Unlike both the Vietnamese communists and the broader American society, the South Vietnamese experienced at the end of the American-Vietnamese War the annihilation of their governmental and political institutions, military forces, economic system, and mode of social organization: their state, the Republic of Vietnam, was simply snuffed out. What’s more—and also in contrast to the communists and the rest of the United States—the individuals who would become Vietnamese Americans were displaced from their homeland to a foreign country. The dissolution of the Republic of Vietnam and the dislocation of the Vietnamese to North America led this group to construct a new collective identity over the course of subsequent years, and the present chapter provides an overview of what the Vietnamese Americans consistently narrate as the key moments of their shared experience.

Keywords: Vietnam War, cultural trauma, collective memory, cultural sociology, Vietnamese American, narrative identity

How did we get to such a lonely place? … I keep looking toward the past…tracing our journey in reverse…over the ocean…through the war…seeking an origin story that will set everything right.

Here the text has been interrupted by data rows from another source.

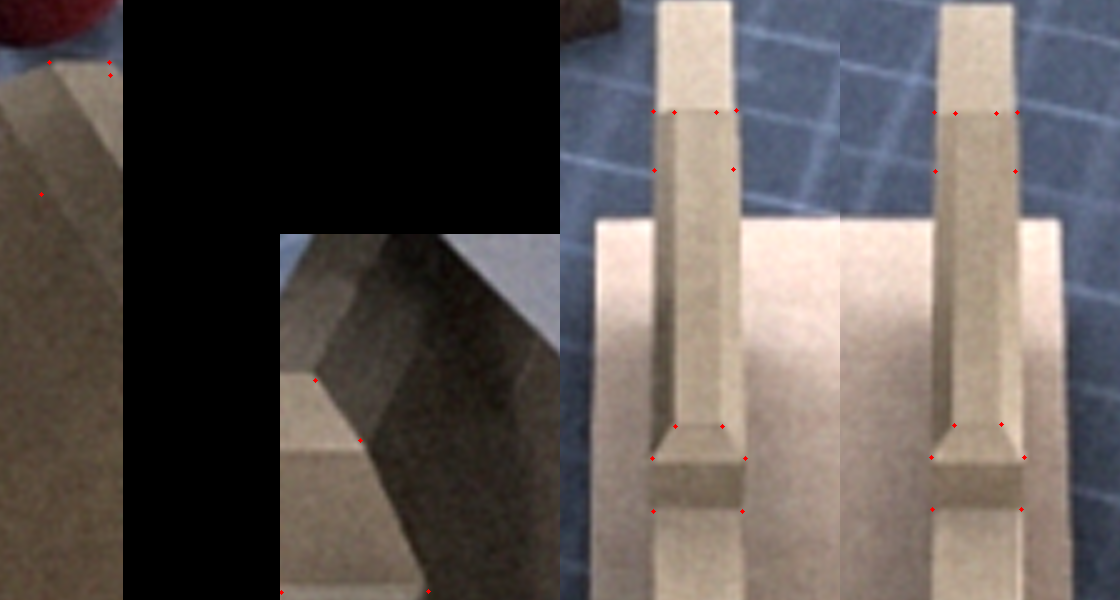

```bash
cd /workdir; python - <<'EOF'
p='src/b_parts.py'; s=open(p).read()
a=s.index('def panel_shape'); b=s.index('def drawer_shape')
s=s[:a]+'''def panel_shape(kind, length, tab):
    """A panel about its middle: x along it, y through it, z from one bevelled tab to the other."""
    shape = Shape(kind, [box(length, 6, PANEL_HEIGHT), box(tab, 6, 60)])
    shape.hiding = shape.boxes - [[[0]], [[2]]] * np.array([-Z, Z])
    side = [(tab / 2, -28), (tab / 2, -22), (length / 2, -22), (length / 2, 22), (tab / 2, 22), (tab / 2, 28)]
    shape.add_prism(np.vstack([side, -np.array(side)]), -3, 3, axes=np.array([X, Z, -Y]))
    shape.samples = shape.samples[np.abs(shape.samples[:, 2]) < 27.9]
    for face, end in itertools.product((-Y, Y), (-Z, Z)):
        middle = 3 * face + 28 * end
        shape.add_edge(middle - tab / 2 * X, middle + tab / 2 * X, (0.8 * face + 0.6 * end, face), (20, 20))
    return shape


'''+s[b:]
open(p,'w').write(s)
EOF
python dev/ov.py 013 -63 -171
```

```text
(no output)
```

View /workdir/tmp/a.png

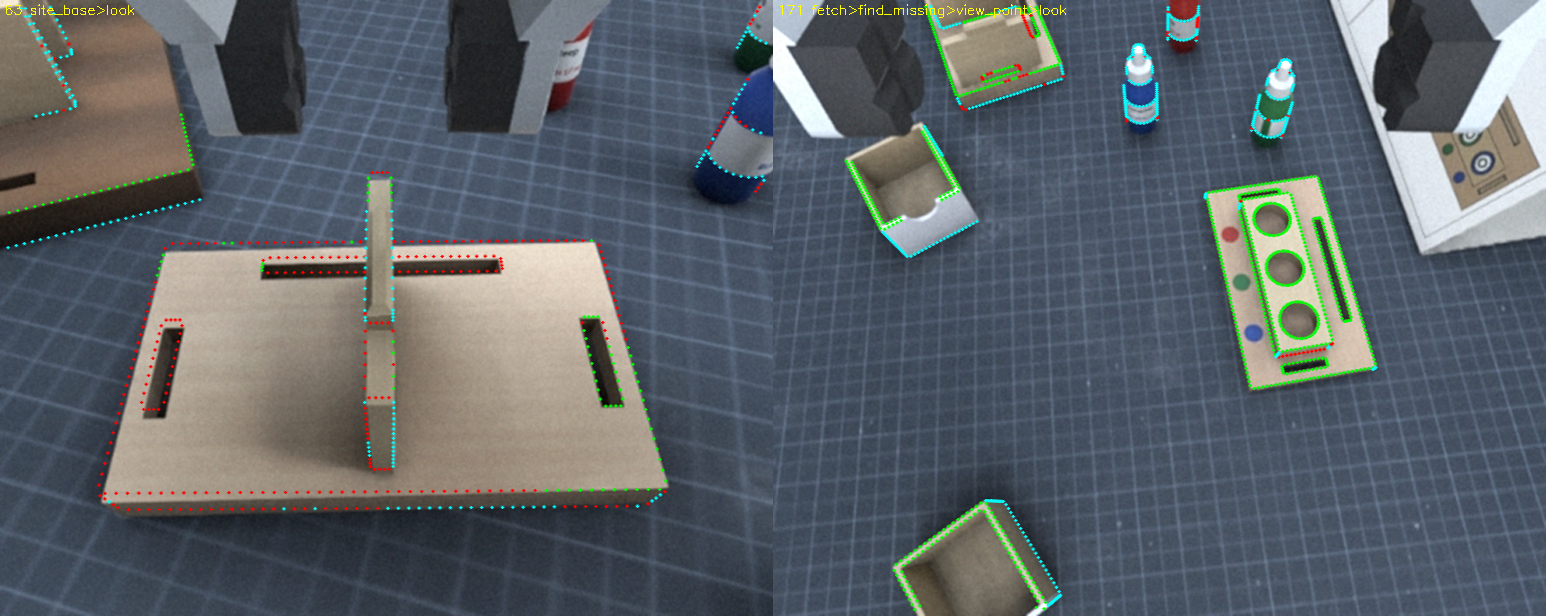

From the graphic novel The Best We Could Do

It should be clear by this point in the book that although the collective memories of the American-Vietnamese War share the same subject matter, the way those memories are narrated within each of our three main social groups differs substantially. In the case of the Vietnamese Americans, to whom we now turn our attention, the most radical differences in terms of content derive in part from two historical peculiarities. First, unlike both the Vietnamese communists and the broader American society, at the end of the war the South Vietnamese experienced the annihilation of their governmental and political institutions, military forces, economic system, and mode of social organization: their state—the Republic of Vietnam—was simply snuffed out. Second, also in contrast to the communists and the rest of the United States, the individuals who would become Vietnamese Americans were displaced from their homeland to a foreign country. As we pointed out in the book’s introduction, when a collectivity understands itself to have suffered a significant calamity, one that fractures its collective identity, then if it is to persist as a collectivity, it must reconstitute its identity.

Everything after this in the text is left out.